2.1. Del resto, e non poteva che esser diversamente, in sede istruttoria era emersa l’esistenza di un titolo concessorio valido che consentiva un’occupazione superiore a quella accertata. Infatti, a seguito di due istanze avanzate dall’interessata, il 4/06/2020 ed il 10.06.2022 il responsabile del servizio del Comune di Torino di Sangro, autorizzava la ditta ‘RAGIONE_SOCIALE‘ ad occupare un’ulteriore zona demaniale marittima per la posa in opera delle proprie attrezzature balneari, ciò che consentiva all’imputata di poter occupare una superficie maggiore rispetto a quella autorizzata di 5.450 mq.
In particolare, in data 14/06/2022 -durante l’emergenza Covid la stessa aveva presentato una modifica planimetrica della concessione demaniale marittima rilasciata dalla regione Abruzzo n. 5/2002, la quale consentiva di aumentare lo spazio fronte mare di 13 mq. portandoli da 69 a 82 mq. Di conseguenza, potevano essere occupati un totale di 6395 mq. superiore a quelli di occupazione effettiva accertata di 6150 mq. Pertanto, l’occupazione dello spazio demaniale marittimo era ed è legittimata da un titolo concessorio valido ed efficace ch e consentiva un’occupazione superiore rispetto a quella oggetto di contestazione.
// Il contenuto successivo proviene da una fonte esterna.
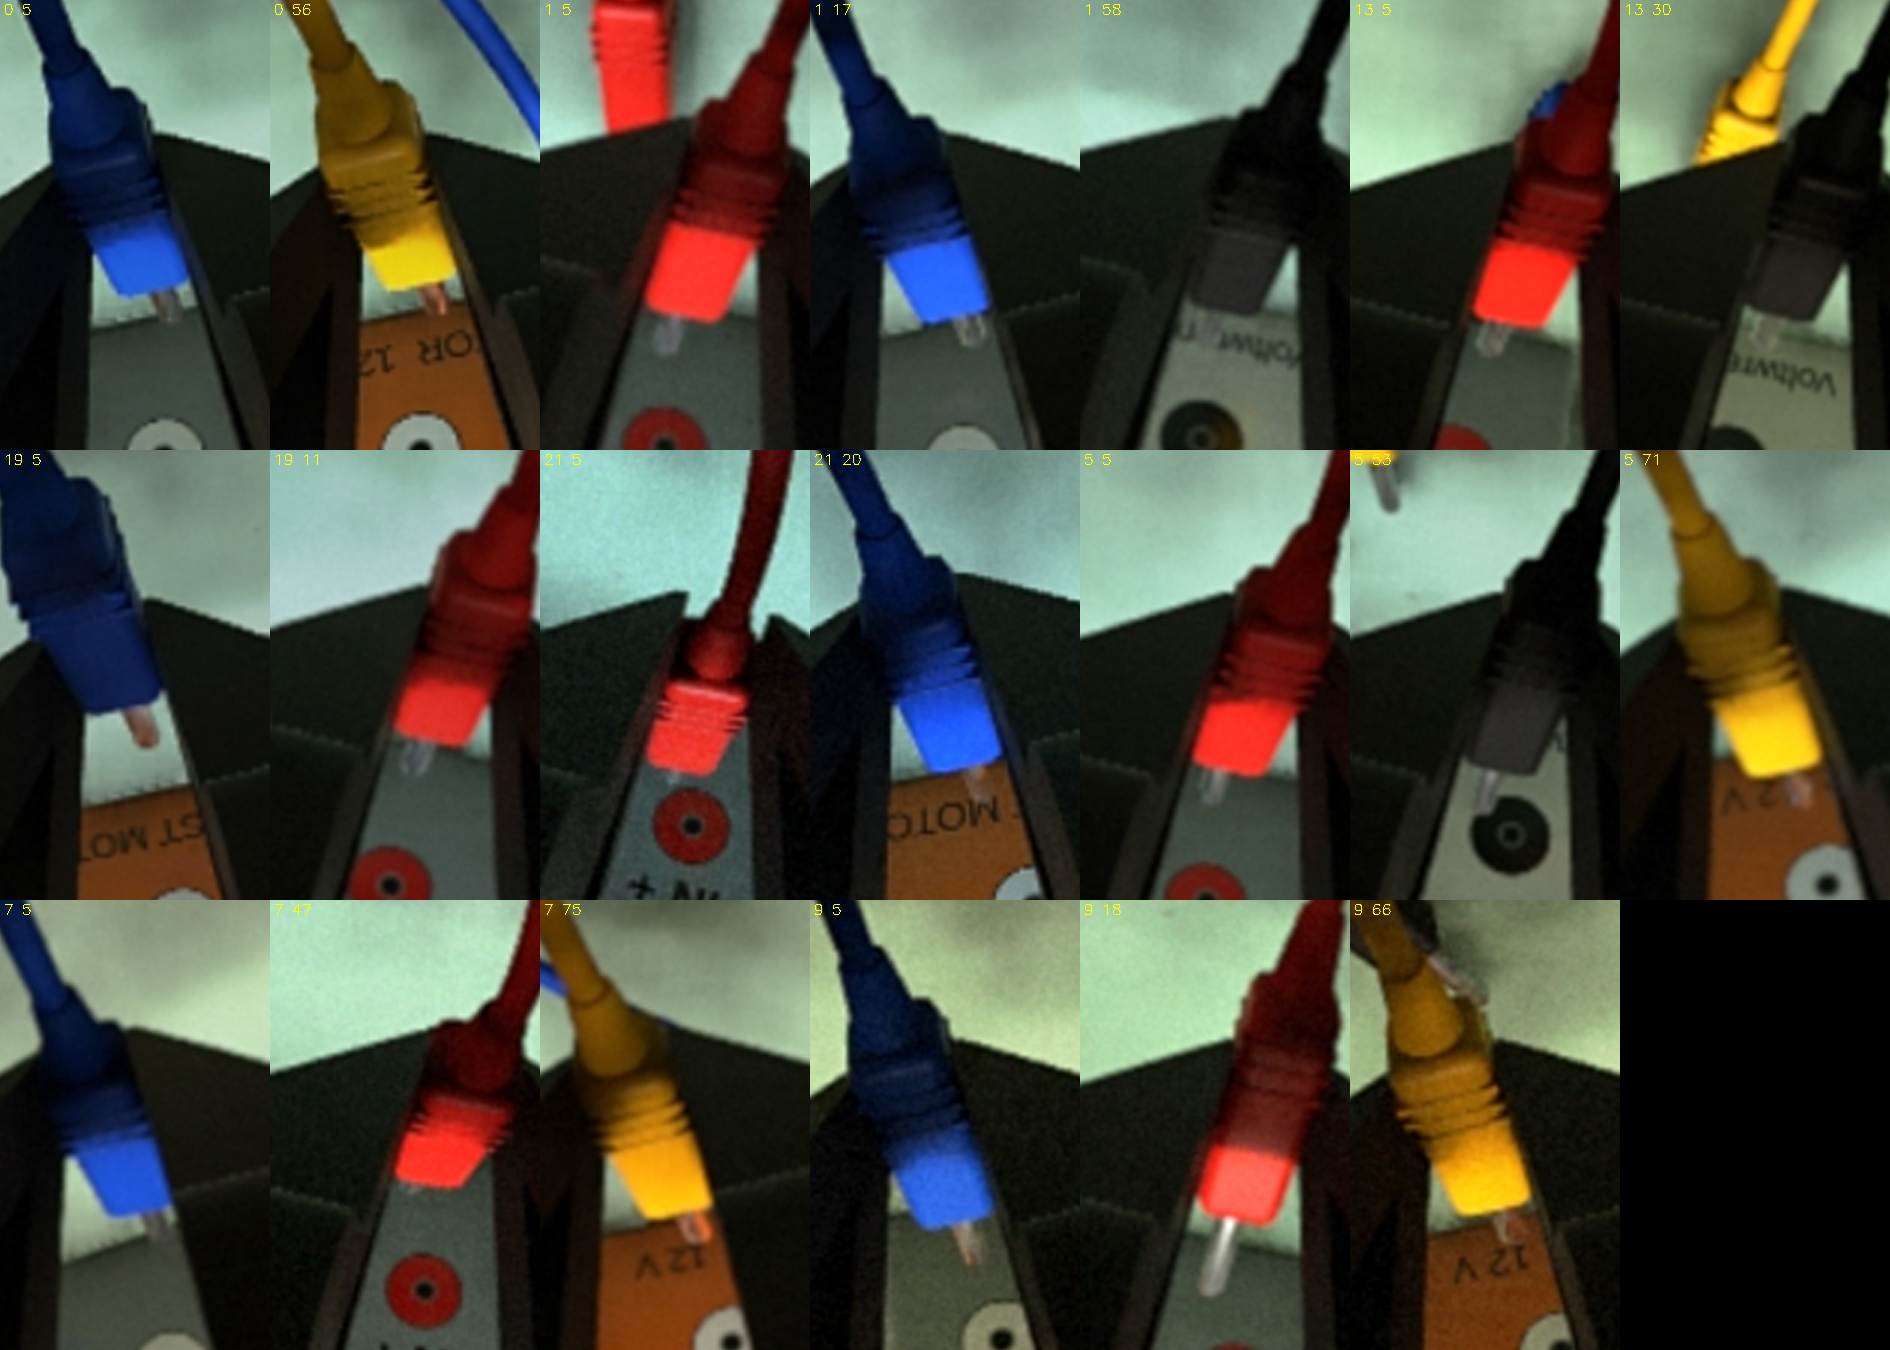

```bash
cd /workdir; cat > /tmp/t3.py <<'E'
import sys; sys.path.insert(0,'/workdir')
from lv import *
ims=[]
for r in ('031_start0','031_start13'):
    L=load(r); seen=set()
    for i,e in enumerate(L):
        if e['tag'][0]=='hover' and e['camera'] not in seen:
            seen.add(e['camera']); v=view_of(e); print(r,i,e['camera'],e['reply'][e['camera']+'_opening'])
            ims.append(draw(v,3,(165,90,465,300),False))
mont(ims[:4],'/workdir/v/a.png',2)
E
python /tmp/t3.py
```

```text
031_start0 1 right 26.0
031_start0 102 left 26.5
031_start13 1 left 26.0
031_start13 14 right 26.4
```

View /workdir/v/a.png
Esaminando, invece, l’unica doglianza che risulta essere rivolta avverso l’impugnata sentenza e concernente il residuo reato di innovazioni in difformità dal titolo demaniale, è evidente che il giudice ha erroneamente assolto l’imputata per non aver commesso il fatto.
3.1. Dalla lettura della motivazione, emerge, infatti , chiaramente che l’intenzione era quella di prosciogliere l’imputata per prescrizione, facendo appli cazione di quella giurisprudenza che ritiene che, qualora le innovazioni non autorizzate su area demaniale non determinino un’occupazione abusiva dell’area o un ampliamento di quella legalmente autorizzata, si configura il solo reato di realizzazione abusi va di innovazioni nell’area
demaniale e non anche quello di arbitraria occupazione a natura permanente, con conseguente sua consumazione al momento di ultimazione delle opere che costituiscono l’innovazione non autorizzata (Sez. 3, n. 26249 del 26/04/2018, Rv. 273317-01).
3.2. Secondo il Tribunale, le innovazioni rinvenute presso lo stabilimento preesistevano agli anni 2018 e 2019, pertanto, non sarebbe emerso, al di là di ogni ragionevole dubbio, se le stesse fossero state realizzate dall’imputata o dal suo dante causa. Peraltro, il Tribunale sostiene che, non essendo emerso se le stesse abbiano costituito o meno un ampliamento abusivo dell’area demaniale già occupata, il reato deve considerarsi prescritto.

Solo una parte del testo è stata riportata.